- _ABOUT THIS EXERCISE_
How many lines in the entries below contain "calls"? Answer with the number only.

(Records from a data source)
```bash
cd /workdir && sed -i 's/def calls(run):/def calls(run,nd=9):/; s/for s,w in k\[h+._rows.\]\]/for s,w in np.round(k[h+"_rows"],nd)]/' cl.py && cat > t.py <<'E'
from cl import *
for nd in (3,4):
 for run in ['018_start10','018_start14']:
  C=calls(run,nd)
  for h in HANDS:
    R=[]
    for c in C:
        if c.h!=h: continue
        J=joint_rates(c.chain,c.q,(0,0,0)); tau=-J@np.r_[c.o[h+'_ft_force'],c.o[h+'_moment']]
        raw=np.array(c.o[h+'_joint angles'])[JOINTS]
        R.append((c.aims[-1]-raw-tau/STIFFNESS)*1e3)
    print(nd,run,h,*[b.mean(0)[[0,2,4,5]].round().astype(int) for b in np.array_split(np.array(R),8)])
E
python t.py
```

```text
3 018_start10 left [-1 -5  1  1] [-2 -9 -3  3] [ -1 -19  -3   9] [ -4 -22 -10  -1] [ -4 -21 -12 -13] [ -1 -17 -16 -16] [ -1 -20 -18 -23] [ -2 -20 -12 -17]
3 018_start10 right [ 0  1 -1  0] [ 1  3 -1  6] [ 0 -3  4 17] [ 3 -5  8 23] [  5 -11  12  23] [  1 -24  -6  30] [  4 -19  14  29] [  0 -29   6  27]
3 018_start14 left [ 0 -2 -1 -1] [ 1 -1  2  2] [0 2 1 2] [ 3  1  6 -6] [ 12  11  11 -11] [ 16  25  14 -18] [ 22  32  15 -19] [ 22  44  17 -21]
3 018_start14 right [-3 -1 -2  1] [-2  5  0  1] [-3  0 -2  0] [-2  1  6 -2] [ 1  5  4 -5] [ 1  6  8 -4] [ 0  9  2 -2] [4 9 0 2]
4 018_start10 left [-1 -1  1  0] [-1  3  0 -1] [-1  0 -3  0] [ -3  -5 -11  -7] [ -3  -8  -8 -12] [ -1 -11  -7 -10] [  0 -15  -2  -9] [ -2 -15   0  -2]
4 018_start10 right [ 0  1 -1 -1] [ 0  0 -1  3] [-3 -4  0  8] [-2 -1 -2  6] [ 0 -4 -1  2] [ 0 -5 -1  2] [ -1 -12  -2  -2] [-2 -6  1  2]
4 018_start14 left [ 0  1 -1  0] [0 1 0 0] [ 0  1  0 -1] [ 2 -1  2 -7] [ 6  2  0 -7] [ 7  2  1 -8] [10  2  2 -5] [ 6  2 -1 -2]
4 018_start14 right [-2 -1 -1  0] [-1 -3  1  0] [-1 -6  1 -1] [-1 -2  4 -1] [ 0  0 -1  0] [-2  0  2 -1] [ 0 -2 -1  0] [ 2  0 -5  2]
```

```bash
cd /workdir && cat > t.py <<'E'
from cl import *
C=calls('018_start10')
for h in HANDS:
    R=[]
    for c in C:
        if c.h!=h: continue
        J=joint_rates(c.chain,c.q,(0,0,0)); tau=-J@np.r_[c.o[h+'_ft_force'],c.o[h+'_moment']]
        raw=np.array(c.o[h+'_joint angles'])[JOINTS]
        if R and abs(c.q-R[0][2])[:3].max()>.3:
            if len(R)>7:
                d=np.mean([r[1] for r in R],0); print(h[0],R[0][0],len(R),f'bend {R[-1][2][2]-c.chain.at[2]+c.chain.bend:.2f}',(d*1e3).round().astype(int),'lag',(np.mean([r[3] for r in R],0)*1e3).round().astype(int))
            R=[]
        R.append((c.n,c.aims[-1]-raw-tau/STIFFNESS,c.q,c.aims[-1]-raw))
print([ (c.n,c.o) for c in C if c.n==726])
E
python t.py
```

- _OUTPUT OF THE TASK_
3